11th February 2022 – John 3:22-16

"22 After this Jesus and his disciples went into the Judean countryside, and he remained there with them and was baptizing. 23 John also was baptizing at Aenon near Salim, because water was plentiful there, and people were coming and being baptized 24 (for John had not yet been put in prison).

25 Now a discussion arose between some of John's disciples and a Jew over purification. 26 And they came to John and said to him, “Rabbi, he who was with you across the Jordan, to whom you bore witness—look, he is baptizing, and all are going to him.”

John 3:22-26

From this point until the end of the chapter, we have John the Baptist's final testimony to Jesus, and we must look at it with care. Jesus now moves away from Jerusalem into Judaea, into the country districts and rural areas around the capital. We are given a significant note on the chronology of our Lord's ministry in 24. It will be recalled that the other three gospel writers all alike date Jesus' Galilean ministry from the time John was cast into prison, and it is clear from this that the Jerusalem and Judaean ministry recorded by John here ante-dates by probably as much as a year what is given us by the synoptic writers.
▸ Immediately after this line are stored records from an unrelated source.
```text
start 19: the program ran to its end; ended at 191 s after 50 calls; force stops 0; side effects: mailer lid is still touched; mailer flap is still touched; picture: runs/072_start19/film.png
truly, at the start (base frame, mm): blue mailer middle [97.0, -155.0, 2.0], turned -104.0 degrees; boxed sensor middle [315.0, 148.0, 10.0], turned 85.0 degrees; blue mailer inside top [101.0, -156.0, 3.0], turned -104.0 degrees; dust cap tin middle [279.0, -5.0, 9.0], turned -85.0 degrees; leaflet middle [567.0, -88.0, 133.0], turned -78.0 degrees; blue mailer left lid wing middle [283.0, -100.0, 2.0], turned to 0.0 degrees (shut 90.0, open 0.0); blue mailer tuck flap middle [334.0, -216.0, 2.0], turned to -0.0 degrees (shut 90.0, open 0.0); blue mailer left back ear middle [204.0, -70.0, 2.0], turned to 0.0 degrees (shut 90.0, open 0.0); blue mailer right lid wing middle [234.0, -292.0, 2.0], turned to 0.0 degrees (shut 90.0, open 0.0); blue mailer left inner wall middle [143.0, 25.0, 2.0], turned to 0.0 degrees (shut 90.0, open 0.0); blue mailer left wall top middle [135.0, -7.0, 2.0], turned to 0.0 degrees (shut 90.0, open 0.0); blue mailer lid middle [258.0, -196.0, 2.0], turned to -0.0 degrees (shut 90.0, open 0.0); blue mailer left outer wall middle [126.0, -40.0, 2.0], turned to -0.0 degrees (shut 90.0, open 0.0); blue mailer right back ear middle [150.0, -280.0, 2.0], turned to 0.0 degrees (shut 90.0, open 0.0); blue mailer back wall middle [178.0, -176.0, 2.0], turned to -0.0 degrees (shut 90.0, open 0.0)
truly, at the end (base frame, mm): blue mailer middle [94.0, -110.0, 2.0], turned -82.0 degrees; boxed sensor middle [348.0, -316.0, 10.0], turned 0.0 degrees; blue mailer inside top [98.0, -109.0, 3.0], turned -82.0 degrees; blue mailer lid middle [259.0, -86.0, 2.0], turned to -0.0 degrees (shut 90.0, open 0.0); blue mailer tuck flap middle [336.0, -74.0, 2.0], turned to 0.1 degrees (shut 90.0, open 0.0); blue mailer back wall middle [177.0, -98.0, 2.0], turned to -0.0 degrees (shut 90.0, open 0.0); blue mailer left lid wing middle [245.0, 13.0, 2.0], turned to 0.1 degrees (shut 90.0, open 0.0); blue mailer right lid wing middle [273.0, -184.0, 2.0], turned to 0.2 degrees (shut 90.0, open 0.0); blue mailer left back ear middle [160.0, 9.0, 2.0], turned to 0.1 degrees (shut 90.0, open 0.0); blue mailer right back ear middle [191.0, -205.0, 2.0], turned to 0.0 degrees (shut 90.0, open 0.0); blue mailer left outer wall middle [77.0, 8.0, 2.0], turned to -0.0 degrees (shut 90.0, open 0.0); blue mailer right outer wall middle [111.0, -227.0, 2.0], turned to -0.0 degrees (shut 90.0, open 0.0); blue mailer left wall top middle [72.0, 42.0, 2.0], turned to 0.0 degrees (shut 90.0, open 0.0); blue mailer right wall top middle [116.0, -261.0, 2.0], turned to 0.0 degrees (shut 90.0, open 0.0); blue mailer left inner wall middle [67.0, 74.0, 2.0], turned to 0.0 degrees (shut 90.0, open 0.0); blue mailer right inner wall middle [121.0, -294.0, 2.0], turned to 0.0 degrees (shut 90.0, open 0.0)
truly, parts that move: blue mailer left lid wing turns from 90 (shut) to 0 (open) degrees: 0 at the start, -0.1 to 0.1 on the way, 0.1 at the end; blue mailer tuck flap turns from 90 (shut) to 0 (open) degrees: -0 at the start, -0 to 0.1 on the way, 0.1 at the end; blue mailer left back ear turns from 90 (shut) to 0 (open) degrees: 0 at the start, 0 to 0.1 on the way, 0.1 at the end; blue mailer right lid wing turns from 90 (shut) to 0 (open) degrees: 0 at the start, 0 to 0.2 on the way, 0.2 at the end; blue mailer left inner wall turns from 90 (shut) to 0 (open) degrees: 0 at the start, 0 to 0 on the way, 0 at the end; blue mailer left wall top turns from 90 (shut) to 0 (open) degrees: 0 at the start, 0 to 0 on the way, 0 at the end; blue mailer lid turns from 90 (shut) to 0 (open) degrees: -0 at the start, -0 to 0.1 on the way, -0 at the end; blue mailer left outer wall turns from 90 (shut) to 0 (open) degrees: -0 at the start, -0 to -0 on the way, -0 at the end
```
It is not certain what was the nature of the argument that arose between John's disciples and the Jews in 25. Perhaps the Jews were taunting the disciples about the fact that their leader seemed to be losing his disciples to Jesus, and suggesting this was a proof that John's baptism was not really a purifying power, or comparing John's baptism unfavourably with Jesus'. What does seem clear is that the argument had to do with baptism, and this prompts the observation that times do not change very greatly in some respects. How people love to argue about baptism: They go on and on and on, as if the whole of the gospel was comprised in the rite. Some Christians have water on the brain, and their preoccupation with it would be comic were it not for the fact that such obsessional preoccupation generally beguiles them from the simplicity that is in Christ and takes the edge off their testimony and their usefulness in Christ's service. Their allegiance has been transferred from Him to 'another gospel' which is no gospel.